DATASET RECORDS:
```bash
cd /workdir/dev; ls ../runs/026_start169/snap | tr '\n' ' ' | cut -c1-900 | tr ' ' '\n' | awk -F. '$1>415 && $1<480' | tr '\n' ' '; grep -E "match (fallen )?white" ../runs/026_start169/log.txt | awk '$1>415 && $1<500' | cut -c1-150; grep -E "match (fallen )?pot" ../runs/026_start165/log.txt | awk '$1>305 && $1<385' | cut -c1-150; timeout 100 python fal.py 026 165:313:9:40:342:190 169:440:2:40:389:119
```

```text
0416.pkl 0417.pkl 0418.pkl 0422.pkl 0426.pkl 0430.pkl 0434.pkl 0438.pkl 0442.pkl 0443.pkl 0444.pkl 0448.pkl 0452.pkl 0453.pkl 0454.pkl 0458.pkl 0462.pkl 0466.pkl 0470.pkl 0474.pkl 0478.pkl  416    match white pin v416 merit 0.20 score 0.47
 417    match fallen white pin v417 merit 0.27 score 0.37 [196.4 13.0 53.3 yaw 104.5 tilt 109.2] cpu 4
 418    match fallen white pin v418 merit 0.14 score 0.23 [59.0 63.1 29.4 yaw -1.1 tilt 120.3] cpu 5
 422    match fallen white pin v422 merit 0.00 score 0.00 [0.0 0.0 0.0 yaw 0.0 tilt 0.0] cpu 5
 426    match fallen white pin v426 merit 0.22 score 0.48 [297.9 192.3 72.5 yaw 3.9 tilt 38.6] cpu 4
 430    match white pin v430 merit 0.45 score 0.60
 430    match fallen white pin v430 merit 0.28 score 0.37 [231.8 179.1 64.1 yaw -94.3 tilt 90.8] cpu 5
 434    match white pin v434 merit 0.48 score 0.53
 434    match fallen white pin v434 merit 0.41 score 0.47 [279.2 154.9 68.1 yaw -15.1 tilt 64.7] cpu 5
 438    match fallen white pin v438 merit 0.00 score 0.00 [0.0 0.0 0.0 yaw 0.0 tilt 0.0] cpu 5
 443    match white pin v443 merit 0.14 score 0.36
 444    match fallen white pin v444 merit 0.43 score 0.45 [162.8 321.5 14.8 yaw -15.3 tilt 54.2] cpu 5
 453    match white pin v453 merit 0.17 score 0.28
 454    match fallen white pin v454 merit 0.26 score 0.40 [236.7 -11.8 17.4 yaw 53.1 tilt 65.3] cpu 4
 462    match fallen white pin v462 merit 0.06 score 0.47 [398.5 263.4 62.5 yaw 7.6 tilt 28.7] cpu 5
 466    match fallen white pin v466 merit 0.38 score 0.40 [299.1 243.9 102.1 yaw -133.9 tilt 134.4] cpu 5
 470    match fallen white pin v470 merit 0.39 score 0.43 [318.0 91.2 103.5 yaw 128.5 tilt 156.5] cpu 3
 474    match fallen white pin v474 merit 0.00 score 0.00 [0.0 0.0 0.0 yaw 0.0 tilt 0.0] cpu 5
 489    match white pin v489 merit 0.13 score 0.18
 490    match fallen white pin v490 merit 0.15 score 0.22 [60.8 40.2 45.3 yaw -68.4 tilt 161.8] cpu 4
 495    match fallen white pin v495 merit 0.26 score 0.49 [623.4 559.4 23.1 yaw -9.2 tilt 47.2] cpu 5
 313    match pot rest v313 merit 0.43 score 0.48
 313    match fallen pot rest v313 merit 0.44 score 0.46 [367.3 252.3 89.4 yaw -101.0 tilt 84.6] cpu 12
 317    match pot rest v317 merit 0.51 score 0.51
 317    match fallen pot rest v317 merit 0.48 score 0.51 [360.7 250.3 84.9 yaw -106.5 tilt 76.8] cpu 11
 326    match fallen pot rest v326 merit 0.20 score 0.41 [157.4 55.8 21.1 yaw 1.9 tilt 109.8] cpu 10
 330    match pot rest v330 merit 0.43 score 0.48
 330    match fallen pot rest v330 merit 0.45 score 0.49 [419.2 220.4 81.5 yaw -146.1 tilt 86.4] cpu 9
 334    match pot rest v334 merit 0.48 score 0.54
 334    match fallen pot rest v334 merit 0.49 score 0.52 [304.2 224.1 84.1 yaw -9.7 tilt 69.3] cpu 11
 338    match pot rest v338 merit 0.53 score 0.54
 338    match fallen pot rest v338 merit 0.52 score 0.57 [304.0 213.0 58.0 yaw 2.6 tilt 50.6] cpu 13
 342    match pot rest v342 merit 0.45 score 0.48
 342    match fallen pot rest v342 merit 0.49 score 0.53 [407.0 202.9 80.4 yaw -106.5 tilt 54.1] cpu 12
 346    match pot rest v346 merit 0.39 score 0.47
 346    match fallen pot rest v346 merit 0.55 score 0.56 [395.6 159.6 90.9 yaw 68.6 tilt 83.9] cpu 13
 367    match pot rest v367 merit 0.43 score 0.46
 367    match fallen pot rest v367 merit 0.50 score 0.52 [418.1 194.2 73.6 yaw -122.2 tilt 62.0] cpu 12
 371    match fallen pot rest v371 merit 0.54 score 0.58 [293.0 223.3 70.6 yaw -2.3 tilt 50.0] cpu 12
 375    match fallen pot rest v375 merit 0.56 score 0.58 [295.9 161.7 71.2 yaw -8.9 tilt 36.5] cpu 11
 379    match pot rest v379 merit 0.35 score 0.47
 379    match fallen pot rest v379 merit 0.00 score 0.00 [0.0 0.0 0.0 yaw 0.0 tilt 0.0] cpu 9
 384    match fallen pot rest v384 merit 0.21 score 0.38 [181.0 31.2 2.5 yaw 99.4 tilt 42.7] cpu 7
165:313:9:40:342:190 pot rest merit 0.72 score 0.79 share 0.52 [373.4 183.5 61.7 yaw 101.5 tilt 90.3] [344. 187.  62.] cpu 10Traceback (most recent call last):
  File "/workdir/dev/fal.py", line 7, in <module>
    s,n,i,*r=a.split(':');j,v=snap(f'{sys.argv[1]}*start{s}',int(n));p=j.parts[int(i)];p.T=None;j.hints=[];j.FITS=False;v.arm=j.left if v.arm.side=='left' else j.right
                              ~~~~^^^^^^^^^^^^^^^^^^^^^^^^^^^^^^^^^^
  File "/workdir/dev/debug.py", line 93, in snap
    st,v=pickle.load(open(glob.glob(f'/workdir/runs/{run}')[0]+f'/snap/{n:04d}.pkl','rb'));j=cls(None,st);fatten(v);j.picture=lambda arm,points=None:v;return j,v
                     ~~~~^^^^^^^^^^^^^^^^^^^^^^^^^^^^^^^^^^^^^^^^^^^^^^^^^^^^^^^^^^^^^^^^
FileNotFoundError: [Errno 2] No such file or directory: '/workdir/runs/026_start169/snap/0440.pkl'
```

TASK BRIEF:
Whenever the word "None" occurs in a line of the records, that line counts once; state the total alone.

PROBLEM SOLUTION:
2